La prospection : un mal nécessaire pour les commerciaux de la CHD

Un article signé Caroline MILLOT, Facilitatrice de Transformation Commerciale,pour Mercuri International

Un nombre de repas en hausse, un ticket moyen en progression, une fréquentation des établissements en croissance…Il suffirait donc d’avoir une offre adaptée et de fidéliser ses clients pour exploiter ce juteux marché de la Consommation Hors Domicile ?

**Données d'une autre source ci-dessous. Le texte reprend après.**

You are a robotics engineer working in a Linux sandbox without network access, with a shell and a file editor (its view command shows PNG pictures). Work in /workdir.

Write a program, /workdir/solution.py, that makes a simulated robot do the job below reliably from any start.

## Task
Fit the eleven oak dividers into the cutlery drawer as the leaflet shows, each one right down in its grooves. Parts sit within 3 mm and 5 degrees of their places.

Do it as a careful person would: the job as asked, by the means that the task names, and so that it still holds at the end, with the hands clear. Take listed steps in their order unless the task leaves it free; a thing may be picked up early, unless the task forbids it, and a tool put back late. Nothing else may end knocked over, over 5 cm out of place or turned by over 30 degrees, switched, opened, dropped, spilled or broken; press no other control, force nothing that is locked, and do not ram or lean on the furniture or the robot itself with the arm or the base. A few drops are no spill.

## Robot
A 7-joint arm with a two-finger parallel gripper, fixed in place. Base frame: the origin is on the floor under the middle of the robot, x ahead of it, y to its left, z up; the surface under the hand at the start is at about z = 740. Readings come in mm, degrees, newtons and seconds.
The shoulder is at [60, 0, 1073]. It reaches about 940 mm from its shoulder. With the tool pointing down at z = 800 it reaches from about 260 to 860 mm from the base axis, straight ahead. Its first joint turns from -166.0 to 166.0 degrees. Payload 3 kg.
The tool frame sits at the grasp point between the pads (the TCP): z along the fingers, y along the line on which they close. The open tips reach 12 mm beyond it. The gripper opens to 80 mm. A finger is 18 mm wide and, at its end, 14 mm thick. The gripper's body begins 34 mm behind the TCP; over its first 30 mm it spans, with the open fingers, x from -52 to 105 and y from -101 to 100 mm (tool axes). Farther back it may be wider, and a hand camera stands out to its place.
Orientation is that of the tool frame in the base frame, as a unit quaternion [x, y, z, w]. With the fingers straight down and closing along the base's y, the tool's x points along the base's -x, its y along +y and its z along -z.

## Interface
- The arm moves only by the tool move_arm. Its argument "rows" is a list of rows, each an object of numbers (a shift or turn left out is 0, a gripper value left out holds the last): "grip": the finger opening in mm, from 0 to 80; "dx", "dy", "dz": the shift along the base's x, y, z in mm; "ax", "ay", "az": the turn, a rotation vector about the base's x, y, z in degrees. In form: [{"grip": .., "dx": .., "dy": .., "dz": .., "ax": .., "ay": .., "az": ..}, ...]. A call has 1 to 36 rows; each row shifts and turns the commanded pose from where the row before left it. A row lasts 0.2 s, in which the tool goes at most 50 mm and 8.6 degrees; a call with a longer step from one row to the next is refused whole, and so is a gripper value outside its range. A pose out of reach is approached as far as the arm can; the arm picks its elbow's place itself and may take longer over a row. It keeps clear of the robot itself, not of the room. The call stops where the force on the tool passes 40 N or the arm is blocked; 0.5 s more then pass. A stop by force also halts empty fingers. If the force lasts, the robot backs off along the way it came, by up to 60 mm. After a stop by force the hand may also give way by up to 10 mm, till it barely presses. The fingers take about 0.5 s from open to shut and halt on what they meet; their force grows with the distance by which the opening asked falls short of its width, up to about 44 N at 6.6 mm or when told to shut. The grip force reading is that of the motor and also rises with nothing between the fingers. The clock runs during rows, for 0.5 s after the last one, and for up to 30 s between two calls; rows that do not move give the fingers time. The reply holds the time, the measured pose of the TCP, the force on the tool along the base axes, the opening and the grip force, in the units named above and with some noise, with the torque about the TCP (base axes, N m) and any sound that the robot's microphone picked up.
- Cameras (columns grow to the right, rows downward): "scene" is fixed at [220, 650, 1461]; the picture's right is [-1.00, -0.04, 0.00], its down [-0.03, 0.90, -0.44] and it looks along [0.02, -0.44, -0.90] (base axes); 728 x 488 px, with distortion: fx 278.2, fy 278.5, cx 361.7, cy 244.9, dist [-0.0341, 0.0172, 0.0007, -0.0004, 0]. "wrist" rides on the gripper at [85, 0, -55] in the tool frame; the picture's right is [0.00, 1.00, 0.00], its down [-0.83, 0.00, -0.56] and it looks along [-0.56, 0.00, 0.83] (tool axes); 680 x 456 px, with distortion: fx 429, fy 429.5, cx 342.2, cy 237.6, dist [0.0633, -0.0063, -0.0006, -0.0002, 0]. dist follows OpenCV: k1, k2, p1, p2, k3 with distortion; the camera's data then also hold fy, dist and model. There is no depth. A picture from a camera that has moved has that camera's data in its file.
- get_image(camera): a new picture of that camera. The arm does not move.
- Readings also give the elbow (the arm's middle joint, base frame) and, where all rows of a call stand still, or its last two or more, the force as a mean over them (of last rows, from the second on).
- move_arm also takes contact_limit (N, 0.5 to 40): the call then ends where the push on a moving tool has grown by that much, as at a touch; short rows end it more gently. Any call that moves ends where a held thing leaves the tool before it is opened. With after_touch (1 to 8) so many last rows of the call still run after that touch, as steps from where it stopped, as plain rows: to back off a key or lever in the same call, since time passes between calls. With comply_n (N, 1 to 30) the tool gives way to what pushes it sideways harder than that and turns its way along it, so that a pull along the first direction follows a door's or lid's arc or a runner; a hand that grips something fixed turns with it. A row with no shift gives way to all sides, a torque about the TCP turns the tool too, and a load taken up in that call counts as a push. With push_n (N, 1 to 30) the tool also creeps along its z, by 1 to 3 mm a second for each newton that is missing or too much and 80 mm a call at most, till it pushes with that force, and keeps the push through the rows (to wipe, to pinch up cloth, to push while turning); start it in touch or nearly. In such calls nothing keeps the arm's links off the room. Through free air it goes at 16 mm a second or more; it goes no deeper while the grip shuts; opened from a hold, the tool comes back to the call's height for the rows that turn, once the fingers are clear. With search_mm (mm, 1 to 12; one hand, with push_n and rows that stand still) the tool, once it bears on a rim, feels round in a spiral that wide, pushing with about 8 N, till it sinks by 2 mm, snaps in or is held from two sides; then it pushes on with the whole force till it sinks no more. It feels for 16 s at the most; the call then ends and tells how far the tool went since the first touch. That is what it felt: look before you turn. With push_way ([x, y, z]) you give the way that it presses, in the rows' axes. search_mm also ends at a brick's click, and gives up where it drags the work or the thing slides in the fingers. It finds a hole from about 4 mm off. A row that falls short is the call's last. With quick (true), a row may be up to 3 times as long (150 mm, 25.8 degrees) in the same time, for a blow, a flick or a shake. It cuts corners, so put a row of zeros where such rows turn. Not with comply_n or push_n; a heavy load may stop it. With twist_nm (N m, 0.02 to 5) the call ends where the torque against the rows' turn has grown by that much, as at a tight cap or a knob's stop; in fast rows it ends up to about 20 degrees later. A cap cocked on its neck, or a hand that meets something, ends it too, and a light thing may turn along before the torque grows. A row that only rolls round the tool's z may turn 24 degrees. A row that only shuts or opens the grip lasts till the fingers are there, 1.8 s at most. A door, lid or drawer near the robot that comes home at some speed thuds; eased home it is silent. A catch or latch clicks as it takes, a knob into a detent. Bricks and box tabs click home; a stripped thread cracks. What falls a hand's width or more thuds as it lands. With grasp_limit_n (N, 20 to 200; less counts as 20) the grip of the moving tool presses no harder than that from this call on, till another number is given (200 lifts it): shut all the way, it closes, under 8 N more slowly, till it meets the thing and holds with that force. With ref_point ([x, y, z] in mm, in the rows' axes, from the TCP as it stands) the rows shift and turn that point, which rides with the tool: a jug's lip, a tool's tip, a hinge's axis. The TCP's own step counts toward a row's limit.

 La réalité est pourtant tout autre.

Car le CHD c’est aussi un marché très dépendant de facteurs externes non maitrisables (météo, évènements…), avec des disparités régionales fortes mais aussi des établissements très disparates (chainés, indépendants, restauration assise, collectives, BP, snacking…), nombreux et fragiles.

A ce business toujours sous-tension s’ajoute des spécificités ardues: les achats se font souvent par habitude (reprise des fournisseurs du gérant précédent), par relationnel ou par opportunités telles que les promotions ou les commandes courtes de dépannage.

D’autre part, la déstructuration des repas, l’augmentation du snacking au détriment des repas à table, mais aussi les exigences de traçabilité, les tendances du manger sain, et du manger local redessinent les acteurs de la CHR et leur manière d’acheter.

Enfin la télévente et l’arrivée des Web Marchand BtoB modifie aussi la relation commerciale.

Alors dans cet environnement en plein mouvement, les établissements doivent évoluer, s’adapter et nombreux sont ceux qui ne réussissent pas la reconversion. Conséquence directe pour les vendeurs : le risque de perte de clients n’a certainement jamais été aussi fort ; on parle de 25% de « d’érosion naturelle de clients » pour les équipes commerciales sur ce secteur.

Et quand bien même un client resterait en portefeuille, encore faut -il que l’offre des vendeurs correspondent à leurs nouvelles attentes.

Ainsi, que ce soit pour des raisons conjoncturelles ou concurrentielles, la prospection n’est donc pas utile, elle est cruciale !

Et pourtant cet acte de vente est souvent boudé ou dé-prioriser au profit de toutes autres, plus ou moins, bonnes raisons ! La tâche n’est en effet pas facile et il convient de mettre en place des clés de succès, parmi lesquelles :

  • Définir, communiquer et coordonner sa stratégie de vente omnicanale : quel canal pour le réapprovisionnement, la vente de lignes additionnelles, les conseils, prospection … : qui fait quoi, en RDV physique, au téléphone, via un site marchand…?
  • S’assurer d’une bonne communication entre les différents acteurs de prospection pour capitaliser sur les informations recueillies par chacun d’entre eux et éviter les doublons (le CRM est mon ami !)
  • Définir le process complet de prospection (interlocuteurs cibles, accord recherché, offre dédiée, étapes, timing entre chaque étape…).
  • Cibler les prospects en fonction de leur potentiel et de leur attractivité (image, stratégie…)
  • Avoir une offre séduisante et une ambition modérée pour encourager les prospects à l’essai,
  • Se préparer psychologiquement et adopter une posture projective
  • Etre persévérant !
  • Détecter les blocages réels pour choisir d’abandonner et se concentrer sur des cibles plus propices
  • Assurer un suivi VIP pour les nouveaux clients afin d’assurer du ré-achat rapide et de la fidélisation
  • Etre conscient du décalage entre les efforts et les résultats de prospection
  • Planifier, piloter et suivre l’activité de prospection : pour (s’) obliger à prospecter régulièrement, suivre ses taux de transformation et (se) motiver.
  • Et bien sûr, assurer le soutien et le support managérial pour assurer cette démarche.